The “network is attacking itself” – its central pieces are getting de-fragmented and re-purposed autonomously.
Unbundling is rising. The more internal pieces are unbundled, the more the center gets weakened, and some of its intrinsic pieces become new enablers on their own.
Devices, processes and people that needed a center to interact are now communicating and connecting with each other directly.
Old paradigms are being shattered. Central trust is shifting to distributed trust, i.e. trustless transactions, contracts, interactions.
This means that:
- Centers are changing their roles
- Edges have more power
Collectively, more can be done, and collectively more is enabled, and more is re-configured. The participants are at the edges, but not only do they participate, they also reap the benefits.

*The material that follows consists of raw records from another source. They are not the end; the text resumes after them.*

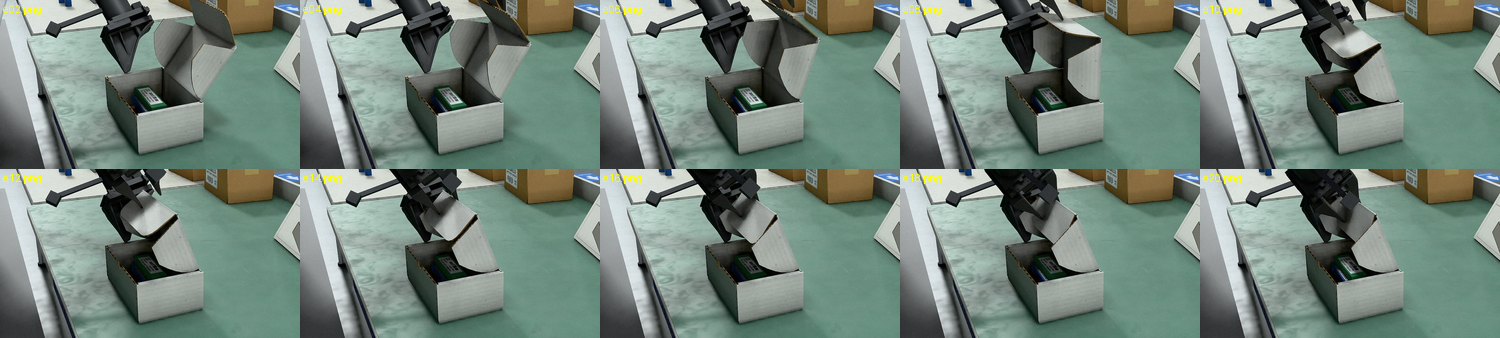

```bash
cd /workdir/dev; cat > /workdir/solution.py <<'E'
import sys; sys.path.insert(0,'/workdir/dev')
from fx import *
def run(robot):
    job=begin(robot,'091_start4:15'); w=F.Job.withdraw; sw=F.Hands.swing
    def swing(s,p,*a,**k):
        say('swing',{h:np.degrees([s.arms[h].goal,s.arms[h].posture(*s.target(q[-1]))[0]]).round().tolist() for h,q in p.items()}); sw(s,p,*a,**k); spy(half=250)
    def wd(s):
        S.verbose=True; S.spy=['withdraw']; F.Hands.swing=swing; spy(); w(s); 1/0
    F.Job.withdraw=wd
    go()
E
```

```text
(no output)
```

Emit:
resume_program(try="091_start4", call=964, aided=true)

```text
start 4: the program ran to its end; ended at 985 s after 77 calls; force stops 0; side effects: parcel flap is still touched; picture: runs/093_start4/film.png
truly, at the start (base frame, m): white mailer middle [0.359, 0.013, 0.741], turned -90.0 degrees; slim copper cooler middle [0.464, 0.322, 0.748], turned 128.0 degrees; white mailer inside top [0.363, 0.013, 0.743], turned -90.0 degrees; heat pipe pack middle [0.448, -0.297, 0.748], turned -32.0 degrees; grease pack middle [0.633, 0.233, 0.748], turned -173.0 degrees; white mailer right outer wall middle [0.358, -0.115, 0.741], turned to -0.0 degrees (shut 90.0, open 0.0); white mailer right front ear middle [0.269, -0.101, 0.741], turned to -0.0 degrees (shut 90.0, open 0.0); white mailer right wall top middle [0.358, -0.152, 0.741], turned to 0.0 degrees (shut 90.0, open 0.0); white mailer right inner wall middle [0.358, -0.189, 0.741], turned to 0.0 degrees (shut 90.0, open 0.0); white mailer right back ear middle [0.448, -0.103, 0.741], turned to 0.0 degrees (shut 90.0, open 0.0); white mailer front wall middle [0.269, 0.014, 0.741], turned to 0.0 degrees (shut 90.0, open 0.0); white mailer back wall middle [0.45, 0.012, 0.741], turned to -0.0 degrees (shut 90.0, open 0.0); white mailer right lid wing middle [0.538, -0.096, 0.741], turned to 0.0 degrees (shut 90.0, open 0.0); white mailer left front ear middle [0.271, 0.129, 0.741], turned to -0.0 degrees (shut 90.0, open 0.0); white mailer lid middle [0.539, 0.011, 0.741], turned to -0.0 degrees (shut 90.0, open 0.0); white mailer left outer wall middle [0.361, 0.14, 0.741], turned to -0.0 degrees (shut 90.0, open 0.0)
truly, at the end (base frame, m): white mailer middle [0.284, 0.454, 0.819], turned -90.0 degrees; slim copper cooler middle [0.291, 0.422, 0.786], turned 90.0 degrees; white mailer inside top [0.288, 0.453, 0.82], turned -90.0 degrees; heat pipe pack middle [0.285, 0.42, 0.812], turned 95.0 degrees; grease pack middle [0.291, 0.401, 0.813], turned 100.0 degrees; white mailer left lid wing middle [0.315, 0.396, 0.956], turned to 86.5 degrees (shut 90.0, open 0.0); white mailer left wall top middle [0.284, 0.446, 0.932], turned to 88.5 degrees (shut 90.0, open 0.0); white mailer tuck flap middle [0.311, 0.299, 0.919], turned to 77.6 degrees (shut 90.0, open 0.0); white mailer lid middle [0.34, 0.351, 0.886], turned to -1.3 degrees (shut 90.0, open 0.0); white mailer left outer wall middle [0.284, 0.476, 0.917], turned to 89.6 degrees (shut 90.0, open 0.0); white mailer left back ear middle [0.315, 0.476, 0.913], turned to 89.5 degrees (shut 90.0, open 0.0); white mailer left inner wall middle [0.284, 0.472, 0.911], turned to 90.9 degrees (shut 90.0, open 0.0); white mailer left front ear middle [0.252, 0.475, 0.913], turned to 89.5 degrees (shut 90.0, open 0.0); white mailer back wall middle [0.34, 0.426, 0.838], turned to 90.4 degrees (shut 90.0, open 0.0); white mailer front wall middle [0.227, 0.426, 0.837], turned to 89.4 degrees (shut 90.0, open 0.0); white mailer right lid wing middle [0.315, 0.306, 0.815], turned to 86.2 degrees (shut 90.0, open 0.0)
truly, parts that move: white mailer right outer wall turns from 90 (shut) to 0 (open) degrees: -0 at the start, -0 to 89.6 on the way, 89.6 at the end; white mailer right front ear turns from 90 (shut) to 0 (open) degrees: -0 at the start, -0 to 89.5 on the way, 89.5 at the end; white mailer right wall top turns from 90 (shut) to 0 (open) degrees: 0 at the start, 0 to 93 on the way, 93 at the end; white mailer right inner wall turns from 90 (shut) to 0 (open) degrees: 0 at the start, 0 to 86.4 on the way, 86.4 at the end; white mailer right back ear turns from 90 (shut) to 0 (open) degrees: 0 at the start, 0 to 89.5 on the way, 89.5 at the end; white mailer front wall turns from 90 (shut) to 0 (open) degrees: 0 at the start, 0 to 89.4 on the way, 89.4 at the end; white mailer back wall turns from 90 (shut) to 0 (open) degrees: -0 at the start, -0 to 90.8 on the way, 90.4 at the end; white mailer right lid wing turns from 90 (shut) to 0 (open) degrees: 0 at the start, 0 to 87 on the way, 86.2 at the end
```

In conclusion, I realize that I’ve dumped a lot of (unfinished) thoughts in this post, and not provided examples. But this was my first attempt to articulate what’s been in my head in the past 6 months.
- What are you seeing in decentralization?
- Is it a fad or a reality?
- What will be the impact?
- What additional areas are being impacted?
- Why should we care about this?
- Is this one of the more significant trends of this decade?
- What are the risks and perils?
- What are the obstacles?
- What are the opportunities and benefits?